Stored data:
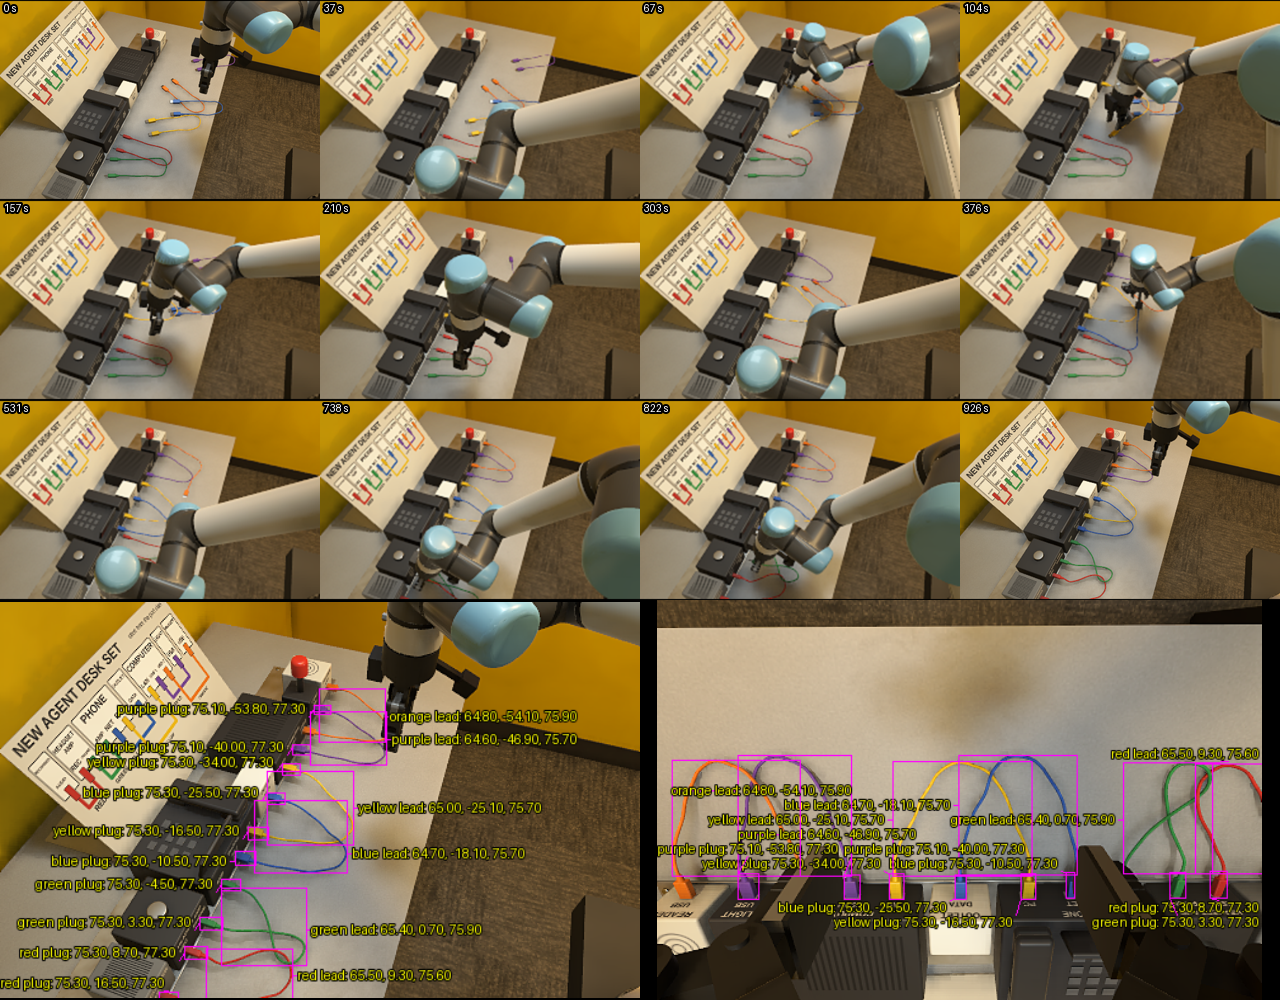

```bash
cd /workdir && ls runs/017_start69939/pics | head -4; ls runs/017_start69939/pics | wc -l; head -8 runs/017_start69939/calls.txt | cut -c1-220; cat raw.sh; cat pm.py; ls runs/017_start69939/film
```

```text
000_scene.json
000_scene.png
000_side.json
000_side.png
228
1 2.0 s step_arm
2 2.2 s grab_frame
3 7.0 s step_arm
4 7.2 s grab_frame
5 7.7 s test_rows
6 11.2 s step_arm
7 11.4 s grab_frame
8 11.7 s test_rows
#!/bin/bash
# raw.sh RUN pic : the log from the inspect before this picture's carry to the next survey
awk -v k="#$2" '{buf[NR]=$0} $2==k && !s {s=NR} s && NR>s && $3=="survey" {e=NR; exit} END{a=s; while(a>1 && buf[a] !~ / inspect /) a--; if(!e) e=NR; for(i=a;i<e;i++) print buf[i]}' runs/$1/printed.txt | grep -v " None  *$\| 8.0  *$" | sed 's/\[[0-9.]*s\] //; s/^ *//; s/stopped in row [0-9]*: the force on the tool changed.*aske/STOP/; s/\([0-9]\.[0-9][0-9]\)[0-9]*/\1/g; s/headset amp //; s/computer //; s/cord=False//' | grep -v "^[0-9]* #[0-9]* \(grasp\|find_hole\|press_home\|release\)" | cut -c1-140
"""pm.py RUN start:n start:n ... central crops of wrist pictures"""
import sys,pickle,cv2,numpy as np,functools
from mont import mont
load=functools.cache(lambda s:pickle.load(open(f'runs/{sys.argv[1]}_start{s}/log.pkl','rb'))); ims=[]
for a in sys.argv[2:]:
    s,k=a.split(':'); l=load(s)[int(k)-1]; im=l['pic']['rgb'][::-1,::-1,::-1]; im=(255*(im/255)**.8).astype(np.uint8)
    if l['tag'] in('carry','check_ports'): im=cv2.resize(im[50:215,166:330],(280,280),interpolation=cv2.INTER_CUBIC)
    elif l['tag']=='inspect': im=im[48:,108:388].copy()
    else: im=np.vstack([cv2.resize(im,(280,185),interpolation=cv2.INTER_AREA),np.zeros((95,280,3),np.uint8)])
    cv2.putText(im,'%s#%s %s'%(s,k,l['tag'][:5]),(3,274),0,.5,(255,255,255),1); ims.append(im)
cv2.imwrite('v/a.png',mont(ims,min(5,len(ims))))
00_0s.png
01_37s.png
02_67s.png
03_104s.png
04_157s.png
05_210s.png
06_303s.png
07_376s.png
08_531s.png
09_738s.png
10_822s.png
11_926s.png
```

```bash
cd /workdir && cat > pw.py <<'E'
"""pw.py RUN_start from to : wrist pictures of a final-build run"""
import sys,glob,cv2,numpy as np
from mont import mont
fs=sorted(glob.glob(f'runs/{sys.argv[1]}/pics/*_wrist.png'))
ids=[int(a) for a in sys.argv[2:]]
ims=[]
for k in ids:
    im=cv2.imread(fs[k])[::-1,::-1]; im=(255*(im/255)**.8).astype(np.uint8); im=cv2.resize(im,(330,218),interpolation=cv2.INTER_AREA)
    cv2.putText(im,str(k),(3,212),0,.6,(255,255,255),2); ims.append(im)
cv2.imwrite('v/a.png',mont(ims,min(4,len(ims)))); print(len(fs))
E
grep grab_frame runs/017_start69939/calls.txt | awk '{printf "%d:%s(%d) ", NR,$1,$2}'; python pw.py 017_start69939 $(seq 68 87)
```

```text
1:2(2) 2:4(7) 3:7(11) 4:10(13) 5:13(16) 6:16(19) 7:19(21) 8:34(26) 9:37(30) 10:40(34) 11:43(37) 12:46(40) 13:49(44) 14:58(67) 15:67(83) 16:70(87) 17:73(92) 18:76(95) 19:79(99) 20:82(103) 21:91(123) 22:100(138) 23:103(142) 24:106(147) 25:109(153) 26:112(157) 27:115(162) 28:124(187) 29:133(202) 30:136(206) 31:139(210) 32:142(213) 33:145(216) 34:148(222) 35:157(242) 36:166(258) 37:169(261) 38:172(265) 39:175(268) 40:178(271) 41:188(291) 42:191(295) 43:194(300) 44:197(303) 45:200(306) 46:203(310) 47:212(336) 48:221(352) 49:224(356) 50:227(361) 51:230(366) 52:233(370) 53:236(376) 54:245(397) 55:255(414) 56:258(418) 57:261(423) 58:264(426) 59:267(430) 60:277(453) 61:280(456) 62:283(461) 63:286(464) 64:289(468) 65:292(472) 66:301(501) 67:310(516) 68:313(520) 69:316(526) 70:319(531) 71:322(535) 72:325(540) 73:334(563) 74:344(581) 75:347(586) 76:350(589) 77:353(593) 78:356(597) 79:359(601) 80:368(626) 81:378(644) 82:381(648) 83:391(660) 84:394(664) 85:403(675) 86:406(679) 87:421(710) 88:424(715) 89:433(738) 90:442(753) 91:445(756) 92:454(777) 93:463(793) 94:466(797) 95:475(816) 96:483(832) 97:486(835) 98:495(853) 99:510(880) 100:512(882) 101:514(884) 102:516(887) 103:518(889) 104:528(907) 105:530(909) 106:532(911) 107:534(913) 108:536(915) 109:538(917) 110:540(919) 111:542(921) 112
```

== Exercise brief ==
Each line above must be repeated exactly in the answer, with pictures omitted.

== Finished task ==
```bash
cd /workdir && ls runs/017_start69939/pics | head -4; ls runs/017_start69939/pics | wc -l; head -8 runs/017_start69939/calls.txt | cut -c1-220; cat raw.sh; cat pm.py; ls runs/017_start69939/film
```

```text
000_scene.json
000_scene.png
000_side.json
000_side.png
228
1 2.0 s step_arm
2 2.2 s grab_frame
3 7.0 s step_arm
4 7.2 s grab_frame
5 7.7 s test_rows
6 11.2 s step_arm
7 11.4 s grab_frame
8 11.7 s test_rows
#!/bin/bash
# raw.sh RUN pic : the log from the inspect before this picture's carry to the next survey
awk -v k="#$2" '{buf[NR]=$0} $2==k && !s {s=NR} s && NR>s && $3=="survey" {e=NR; exit} END{a=s; while(a>1 && buf[a] !~ / inspect /) a--; if(!e) e=NR; for(i=a;i<e;i++) print buf[i]}' runs/$1/printed.txt | grep -v " None  *$\| 8.0  *$" | sed 's/\[[0-9.]*s\] //; s/^ *//; s/stopped in row [0-9]*: the force on the tool changed.*aske/STOP/; s/\([0-9]\.[0-9][0-9]\)[0-9]*/\1/g; s/headset amp //; s/computer //; s/cord=False//' | grep -v "^[0-9]* #[0-9]* \(grasp\|find_hole\|press_home\|release\)" | cut -c1-140
"""pm.py RUN start:n start:n ... central crops of wrist pictures"""
import sys,pickle,cv2,numpy as np,functools
from mont import mont
load=functools.cache(lambda s:pickle.load(open(f'runs/{sys.argv[1]}_start{s}/log.pkl','rb'))); ims=[]
for a in sys.argv[2:]:
    s,k=a.split(':'); l=load(s)[int(k)-1]; im=l['pic']['rgb'][::-1,::-1,::-1]; im=(255*(im/255)**.8).astype(np.uint8)
    if l['tag'] in('carry','check_ports'): im=cv2.resize(im[50:215,166:330],(280,280),interpolation=cv2.INTER_CUBIC)
    elif l['tag']=='inspect': im=im[48:,108:388].copy()
    else: im=np.vstack([cv2.resize(im,(280,185),interpolation=cv2.INTER_AREA),np.zeros((95,280,3),np.uint8)])
    cv2.putText(im,'%s#%s %s'%(s,k,l['tag'][:5]),(3,274),0,.5,(255,255,255),1); ims.append(im)
cv2.imwrite('v/a.png',mont(ims,min(5,len(ims))))
00_0s.png
01_37s.png
02_67s.png
03_104s.png
04_157s.png
05_210s.png
06_303s.png
07_376s.png
08_531s.png
09_738s.png
10_822s.png
11_926s.png
```

```bash
cd /workdir && cat > pw.py <<'E'
"""pw.py RUN_start from to : wrist pictures of a final-build run"""
import sys,glob,cv2,numpy as np
from mont import mont
fs=sorted(glob.glob(f'runs/{sys.argv[1]}/pics/*_wrist.png'))
ids=[int(a) for a in sys.argv[2:]]
ims=[]
for k in ids:
    im=cv2.imread(fs[k])[::-1,::-1]; im=(255*(im/255)**.8).astype(np.uint8); im=cv2.resize(im,(330,218),interpolation=cv2.INTER_AREA)
    cv2.putText(im,str(k),(3,212),0,.6,(255,255,255),2); ims.append(im)
cv2.imwrite('v/a.png',mont(ims,min(4,len(ims)))); print(len(fs))
E
grep grab_frame runs/017_start69939/calls.txt | awk '{printf "%d:%s(%d) ", NR,$1,$2}'; python pw.py 017_start69939 $(seq 68 87)
```

```text
1:2(2) 2:4(7) 3:7(11) 4:10(13) 5:13(16) 6:16(19) 7:19(21) 8:34(26) 9:37(30) 10:40(34) 11:43(37) 12:46(40) 13:49(44) 14:58(67) 15:67(83) 16:70(87) 17:73(92) 18:76(95) 19:79(99) 20:82(103) 21:91(123) 22:100(138) 23:103(142) 24:106(147) 25:109(153) 26:112(157) 27:115(162) 28:124(187) 29:133(202) 30:136(206) 31:139(210) 32:142(213) 33:145(216) 34:148(222) 35:157(242) 36:166(258) 37:169(261) 38:172(265) 39:175(268) 40:178(271) 41:188(291) 42:191(295) 43:194(300) 44:197(303) 45:200(306) 46:203(310) 47:212(336) 48:221(352) 49:224(356) 50:227(361) 51:230(366) 52:233(370) 53:236(376) 54:245(397) 55:255(414) 56:258(418) 57:261(423) 58:264(426) 59:267(430) 60:277(453) 61:280(456) 62:283(461) 63:286(464) 64:289(468) 65:292(472) 66:301(501) 67:310(516) 68:313(520) 69:316(526) 70:319(531) 71:322(535) 72:325(540) 73:334(563) 74:344(581) 75:347(586) 76:350(589) 77:353(593) 78:356(597) 79:359(601) 80:368(626) 81:378(644) 82:381(648) 83:391(660) 84:394(664) 85:403(675) 86:406(679) 87:421(710) 88:424(715) 89:433(738) 90:442(753) 91:445(756) 92:454(777) 93:463(793) 94:466(797) 95:475(816) 96:483(832) 97:486(835) 98:495(853) 99:510(880) 100:512(882) 101:514(884) 102:516(887) 103:518(889) 104:528(907) 105:530(909) 106:532(911) 107:534(913) 108:536(915) 109:538(917) 110:540(919) 111:542(921) 112
```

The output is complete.